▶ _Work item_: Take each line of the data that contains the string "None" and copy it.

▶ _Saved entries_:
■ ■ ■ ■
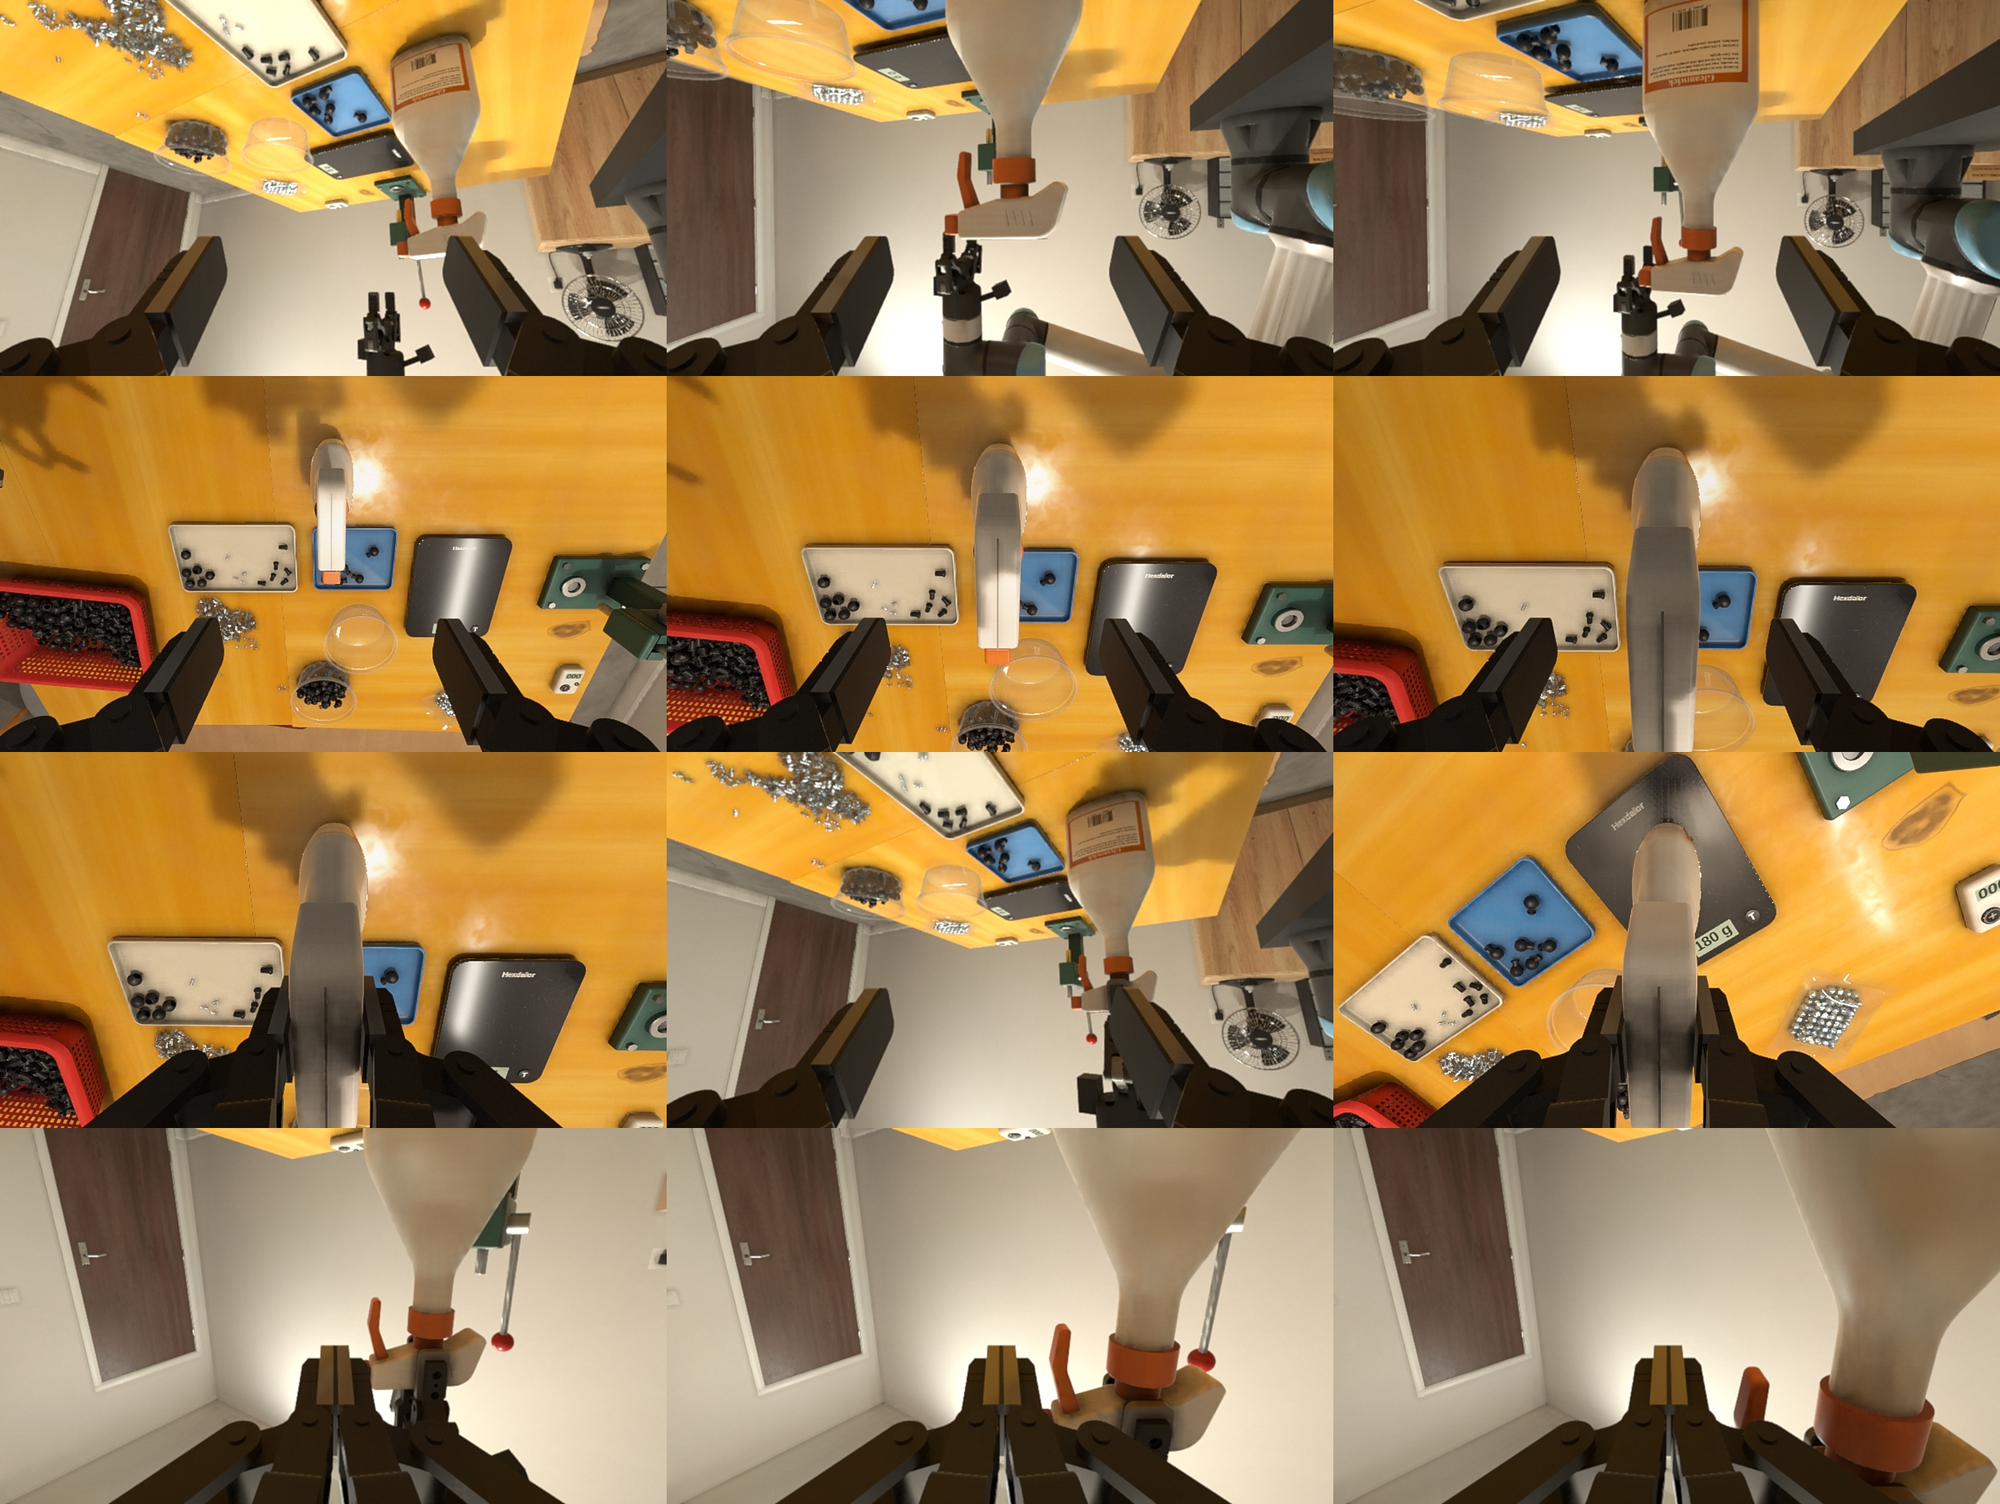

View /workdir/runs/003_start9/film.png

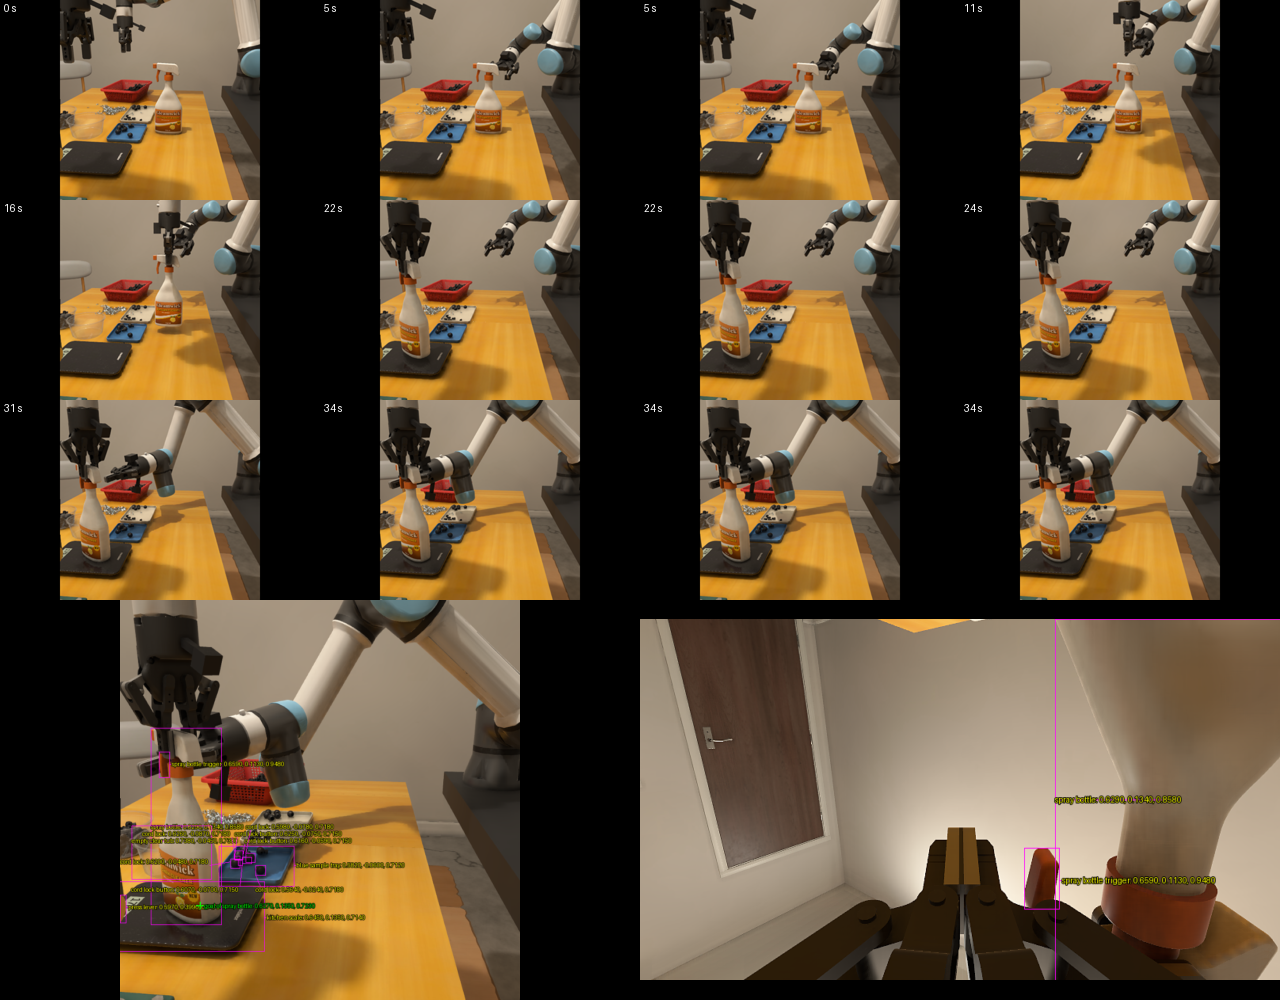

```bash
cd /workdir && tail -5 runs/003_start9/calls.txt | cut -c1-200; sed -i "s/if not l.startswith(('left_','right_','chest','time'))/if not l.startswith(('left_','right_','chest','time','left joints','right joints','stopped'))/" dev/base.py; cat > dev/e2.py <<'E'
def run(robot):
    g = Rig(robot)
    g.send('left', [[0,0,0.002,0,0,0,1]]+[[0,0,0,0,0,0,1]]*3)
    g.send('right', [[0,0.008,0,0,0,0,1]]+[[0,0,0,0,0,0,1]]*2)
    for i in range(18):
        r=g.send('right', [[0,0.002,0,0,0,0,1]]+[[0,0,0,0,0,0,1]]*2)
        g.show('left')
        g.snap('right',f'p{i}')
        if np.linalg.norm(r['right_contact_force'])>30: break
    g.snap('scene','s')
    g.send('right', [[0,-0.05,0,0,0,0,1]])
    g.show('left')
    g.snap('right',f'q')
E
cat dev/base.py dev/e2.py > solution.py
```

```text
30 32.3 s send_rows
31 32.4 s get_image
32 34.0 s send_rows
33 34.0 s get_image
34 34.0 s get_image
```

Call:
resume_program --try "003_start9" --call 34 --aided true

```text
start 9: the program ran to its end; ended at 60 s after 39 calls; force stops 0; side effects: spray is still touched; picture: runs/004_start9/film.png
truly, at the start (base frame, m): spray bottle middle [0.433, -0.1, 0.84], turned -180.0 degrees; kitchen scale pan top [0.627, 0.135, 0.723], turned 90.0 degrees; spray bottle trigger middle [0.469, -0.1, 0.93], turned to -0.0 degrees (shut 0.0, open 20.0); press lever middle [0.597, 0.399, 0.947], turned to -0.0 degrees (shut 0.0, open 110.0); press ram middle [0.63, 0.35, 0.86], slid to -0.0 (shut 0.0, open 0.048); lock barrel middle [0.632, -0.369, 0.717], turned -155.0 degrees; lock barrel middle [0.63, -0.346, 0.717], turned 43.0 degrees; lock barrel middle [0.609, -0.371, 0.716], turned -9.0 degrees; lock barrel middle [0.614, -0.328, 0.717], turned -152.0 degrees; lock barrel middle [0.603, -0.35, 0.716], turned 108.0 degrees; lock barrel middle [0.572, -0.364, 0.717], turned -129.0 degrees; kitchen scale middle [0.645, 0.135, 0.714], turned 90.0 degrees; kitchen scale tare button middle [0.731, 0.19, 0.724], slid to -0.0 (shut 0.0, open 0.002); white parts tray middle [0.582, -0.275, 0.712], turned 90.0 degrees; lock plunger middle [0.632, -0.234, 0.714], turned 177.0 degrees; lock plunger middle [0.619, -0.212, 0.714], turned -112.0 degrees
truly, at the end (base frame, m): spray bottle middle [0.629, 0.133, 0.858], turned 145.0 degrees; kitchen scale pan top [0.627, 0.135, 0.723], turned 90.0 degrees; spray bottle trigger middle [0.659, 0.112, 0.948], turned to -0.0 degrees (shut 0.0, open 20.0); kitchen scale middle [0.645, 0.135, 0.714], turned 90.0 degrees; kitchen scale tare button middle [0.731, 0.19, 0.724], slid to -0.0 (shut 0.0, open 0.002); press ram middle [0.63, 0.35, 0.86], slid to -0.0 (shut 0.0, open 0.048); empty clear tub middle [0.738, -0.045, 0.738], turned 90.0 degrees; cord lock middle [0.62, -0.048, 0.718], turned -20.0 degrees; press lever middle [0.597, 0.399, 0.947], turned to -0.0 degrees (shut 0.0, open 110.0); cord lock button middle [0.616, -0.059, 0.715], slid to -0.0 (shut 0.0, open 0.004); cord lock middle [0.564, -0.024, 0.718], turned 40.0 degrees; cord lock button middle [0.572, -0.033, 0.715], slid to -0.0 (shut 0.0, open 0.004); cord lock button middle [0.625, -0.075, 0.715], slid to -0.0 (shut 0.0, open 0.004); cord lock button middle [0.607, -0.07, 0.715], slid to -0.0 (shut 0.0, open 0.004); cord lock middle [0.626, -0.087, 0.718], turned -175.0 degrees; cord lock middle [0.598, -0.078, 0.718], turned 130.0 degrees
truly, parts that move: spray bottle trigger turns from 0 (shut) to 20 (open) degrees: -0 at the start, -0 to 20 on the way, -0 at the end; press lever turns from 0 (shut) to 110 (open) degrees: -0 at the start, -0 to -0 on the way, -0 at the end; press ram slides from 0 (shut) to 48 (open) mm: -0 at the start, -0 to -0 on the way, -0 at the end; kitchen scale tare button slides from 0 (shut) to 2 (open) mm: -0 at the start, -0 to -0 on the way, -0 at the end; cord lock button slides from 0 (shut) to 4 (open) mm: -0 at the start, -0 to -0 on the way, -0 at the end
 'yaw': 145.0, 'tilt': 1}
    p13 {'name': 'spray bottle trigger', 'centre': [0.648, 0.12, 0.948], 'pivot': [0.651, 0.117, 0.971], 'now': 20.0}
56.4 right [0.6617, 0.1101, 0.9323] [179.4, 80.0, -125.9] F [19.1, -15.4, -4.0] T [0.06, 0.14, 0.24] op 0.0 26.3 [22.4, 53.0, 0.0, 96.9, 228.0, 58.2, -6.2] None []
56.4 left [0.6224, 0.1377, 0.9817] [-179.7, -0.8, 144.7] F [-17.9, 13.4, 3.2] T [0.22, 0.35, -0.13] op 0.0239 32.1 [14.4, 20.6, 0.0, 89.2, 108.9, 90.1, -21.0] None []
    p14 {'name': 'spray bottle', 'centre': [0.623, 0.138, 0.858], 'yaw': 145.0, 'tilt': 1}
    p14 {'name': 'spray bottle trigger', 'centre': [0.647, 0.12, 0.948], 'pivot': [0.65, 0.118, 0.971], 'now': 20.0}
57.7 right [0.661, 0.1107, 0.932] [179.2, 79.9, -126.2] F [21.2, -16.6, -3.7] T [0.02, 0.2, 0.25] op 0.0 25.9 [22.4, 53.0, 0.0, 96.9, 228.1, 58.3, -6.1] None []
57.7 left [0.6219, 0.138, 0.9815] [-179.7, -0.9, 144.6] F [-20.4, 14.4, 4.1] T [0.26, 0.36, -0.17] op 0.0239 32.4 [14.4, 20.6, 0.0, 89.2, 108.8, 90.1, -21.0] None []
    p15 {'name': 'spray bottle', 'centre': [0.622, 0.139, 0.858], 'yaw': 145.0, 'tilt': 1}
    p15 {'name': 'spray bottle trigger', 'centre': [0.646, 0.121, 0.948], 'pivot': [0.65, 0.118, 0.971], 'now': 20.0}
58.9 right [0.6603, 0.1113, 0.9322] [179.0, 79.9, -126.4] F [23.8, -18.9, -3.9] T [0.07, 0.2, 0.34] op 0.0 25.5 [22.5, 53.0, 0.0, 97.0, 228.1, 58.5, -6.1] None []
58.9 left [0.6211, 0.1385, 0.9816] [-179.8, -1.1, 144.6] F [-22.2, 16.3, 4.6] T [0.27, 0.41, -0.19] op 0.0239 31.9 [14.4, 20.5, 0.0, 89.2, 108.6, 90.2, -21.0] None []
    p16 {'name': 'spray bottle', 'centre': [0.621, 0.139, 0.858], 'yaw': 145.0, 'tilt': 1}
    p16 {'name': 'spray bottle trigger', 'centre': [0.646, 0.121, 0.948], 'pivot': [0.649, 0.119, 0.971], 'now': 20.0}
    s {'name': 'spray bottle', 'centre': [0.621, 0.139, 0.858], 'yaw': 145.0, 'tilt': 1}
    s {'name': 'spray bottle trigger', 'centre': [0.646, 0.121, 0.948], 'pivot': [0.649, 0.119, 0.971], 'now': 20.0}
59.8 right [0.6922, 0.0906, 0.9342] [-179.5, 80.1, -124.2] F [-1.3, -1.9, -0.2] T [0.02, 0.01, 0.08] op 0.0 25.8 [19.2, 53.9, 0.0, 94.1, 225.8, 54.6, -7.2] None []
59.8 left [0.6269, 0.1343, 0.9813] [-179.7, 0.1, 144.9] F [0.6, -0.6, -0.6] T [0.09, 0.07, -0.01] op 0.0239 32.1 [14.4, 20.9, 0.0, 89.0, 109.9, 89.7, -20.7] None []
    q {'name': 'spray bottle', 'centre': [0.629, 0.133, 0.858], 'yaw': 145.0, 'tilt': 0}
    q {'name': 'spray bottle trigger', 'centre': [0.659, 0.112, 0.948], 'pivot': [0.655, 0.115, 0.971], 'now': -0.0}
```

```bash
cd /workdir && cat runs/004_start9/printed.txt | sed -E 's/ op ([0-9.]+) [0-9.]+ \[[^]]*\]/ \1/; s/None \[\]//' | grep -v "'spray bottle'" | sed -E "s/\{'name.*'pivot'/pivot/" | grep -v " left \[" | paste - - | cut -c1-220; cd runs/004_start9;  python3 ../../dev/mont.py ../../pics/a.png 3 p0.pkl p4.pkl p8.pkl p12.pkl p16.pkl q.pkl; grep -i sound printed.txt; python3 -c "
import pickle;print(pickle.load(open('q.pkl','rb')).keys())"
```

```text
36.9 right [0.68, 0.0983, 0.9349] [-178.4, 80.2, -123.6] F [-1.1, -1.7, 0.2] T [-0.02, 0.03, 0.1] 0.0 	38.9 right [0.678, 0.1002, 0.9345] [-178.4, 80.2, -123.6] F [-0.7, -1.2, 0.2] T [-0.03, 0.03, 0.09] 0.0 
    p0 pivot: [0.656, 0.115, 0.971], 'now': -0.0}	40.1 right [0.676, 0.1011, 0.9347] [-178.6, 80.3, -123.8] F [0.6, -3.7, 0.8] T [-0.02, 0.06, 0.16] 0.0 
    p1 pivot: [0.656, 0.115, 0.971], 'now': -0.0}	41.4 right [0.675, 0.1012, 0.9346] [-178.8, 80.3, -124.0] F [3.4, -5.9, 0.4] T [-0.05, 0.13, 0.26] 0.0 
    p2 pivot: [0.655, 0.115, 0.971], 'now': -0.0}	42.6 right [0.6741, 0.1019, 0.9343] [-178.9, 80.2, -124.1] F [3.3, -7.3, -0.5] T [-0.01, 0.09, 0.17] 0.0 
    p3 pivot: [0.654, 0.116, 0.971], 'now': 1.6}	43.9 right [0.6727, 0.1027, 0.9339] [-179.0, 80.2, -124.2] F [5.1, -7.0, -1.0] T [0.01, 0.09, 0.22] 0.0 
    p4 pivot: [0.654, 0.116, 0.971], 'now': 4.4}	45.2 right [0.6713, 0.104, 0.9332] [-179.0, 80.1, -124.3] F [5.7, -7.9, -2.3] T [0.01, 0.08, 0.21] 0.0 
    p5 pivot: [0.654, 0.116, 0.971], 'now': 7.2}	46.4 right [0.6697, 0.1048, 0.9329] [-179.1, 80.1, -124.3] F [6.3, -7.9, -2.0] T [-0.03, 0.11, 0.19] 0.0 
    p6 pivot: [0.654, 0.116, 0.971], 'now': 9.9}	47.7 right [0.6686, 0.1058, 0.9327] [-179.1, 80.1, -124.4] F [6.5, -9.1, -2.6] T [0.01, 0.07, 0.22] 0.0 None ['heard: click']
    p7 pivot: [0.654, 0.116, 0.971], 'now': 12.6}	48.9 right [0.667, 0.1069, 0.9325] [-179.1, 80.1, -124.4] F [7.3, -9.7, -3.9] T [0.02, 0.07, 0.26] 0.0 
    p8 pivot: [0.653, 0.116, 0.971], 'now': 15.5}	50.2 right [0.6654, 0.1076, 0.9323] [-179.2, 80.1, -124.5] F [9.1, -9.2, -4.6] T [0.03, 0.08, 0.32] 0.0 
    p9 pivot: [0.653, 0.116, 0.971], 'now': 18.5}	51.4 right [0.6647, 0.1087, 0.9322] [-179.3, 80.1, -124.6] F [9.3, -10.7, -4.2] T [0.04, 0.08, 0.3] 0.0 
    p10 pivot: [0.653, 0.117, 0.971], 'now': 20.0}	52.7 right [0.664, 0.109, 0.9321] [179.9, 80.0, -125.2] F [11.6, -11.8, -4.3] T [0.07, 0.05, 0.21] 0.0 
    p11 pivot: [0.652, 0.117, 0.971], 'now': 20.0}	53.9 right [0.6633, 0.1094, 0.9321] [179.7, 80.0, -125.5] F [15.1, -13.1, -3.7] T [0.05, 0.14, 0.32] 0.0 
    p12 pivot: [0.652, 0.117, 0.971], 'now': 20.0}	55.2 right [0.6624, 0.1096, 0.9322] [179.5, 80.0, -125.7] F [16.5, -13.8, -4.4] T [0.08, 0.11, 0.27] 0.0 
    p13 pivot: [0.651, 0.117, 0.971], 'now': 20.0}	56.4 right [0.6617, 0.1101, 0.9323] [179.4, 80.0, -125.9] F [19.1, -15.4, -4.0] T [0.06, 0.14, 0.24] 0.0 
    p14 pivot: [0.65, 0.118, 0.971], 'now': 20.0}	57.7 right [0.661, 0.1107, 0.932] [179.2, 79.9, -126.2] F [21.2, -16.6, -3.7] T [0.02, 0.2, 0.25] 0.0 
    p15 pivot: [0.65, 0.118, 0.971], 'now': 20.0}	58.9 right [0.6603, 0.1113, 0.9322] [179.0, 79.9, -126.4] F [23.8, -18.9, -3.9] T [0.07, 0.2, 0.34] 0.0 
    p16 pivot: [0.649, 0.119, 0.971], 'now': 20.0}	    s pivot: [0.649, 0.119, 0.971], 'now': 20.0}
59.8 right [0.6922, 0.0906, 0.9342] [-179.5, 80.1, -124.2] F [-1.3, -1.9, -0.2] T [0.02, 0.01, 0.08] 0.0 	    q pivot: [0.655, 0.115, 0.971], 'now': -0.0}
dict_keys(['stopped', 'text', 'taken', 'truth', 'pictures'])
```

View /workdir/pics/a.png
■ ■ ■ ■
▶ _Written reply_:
56.4 right [0.6617, 0.1101, 0.9323] [179.4, 80.0, -125.9] F [19.1, -15.4, -4.0] T [0.06, 0.14, 0.24] op 0.0 26.3 [22.4, 53.0, 0.0, 96.9, 228.0, 58.2, -6.2] None []
56.4 left [0.6224, 0.1377, 0.9817] [-179.7, -0.8, 144.7] F [-17.9, 13.4, 3.2] T [0.22, 0.35, -0.13] op 0.0239 32.1 [14.4, 20.6, 0.0, 89.2, 108.9, 90.1, -21.0] None []
57.7 right [0.661, 0.1107, 0.932] [179.2, 79.9, -126.2] F [21.2, -16.6, -3.7] T [0.02, 0.2, 0.25] op 0.0 25.9 [22.4, 53.0, 0.0, 96.9, 228.1, 58.3, -6.1] None []
57.7 left [0.6219, 0.138, 0.9815] [-179.7, -0.9, 144.6] F [-20.4, 14.4, 4.1] T [0.26, 0.36, -0.17] op 0.0239 32.4 [14.4, 20.6, 0.0, 89.2, 108.8, 90.1, -21.0] None []
58.9 right [0.6603, 0.1113, 0.9322] [179.0, 79.9, -126.4] F [23.8, -18.9, -3.9] T [0.07, 0.2, 0.34] op 0.0 25.5 [22.5, 53.0, 0.0, 97.0, 228.1, 58.5, -6.1] None []
58.9 left [0.6211, 0.1385, 0.9816] [-179.8, -1.1, 144.6] F [-22.2, 16.3, 4.6] T [0.27, 0.41, -0.19] op 0.0239 31.9 [14.4, 20.5, 0.0, 89.2, 108.6, 90.2, -21.0] None []
59.8 right [0.6922, 0.0906, 0.9342] [-179.5, 80.1, -124.2] F [-1.3, -1.9, -0.2] T [0.02, 0.01, 0.08] op 0.0 25.8 [19.2, 53.9, 0.0, 94.1, 225.8, 54.6, -7.2] None []
59.8 left [0.6269, 0.1343, 0.9813] [-179.7, 0.1, 144.9] F [0.6, -0.6, -0.6] T [0.09, 0.07, -0.01] op 0.0239 32.1 [14.4, 20.9, 0.0, 89.0, 109.9, 89.7, -20.7] None []
cd /workdir && cat runs/004_start9/printed.txt | sed -E 's/ op ([0-9.]+) [0-9.]+ \[[^]]*\]/ \1/; s/None \[\]//' | grep -v "'spray bottle'" | sed -E "s/\{'name.*'pivot'/pivot/" | grep -v " left \[" | paste - - | cut -c1-220; cd runs/004_start9;  python3 ../../dev/mont.py ../../pics/a.png 3 p0.pkl p4.pkl p8.pkl p12.pkl p16.pkl q.pkl; grep -i sound printed.txt; python3 -c "
    p6 pivot: [0.654, 0.116, 0.971], 'now': 9.9}	47.7 right [0.6686, 0.1058, 0.9327] [-179.1, 80.1, -124.4] F [6.5, -9.1, -2.6] T [0.01, 0.07, 0.22] 0.0 None ['heard: click']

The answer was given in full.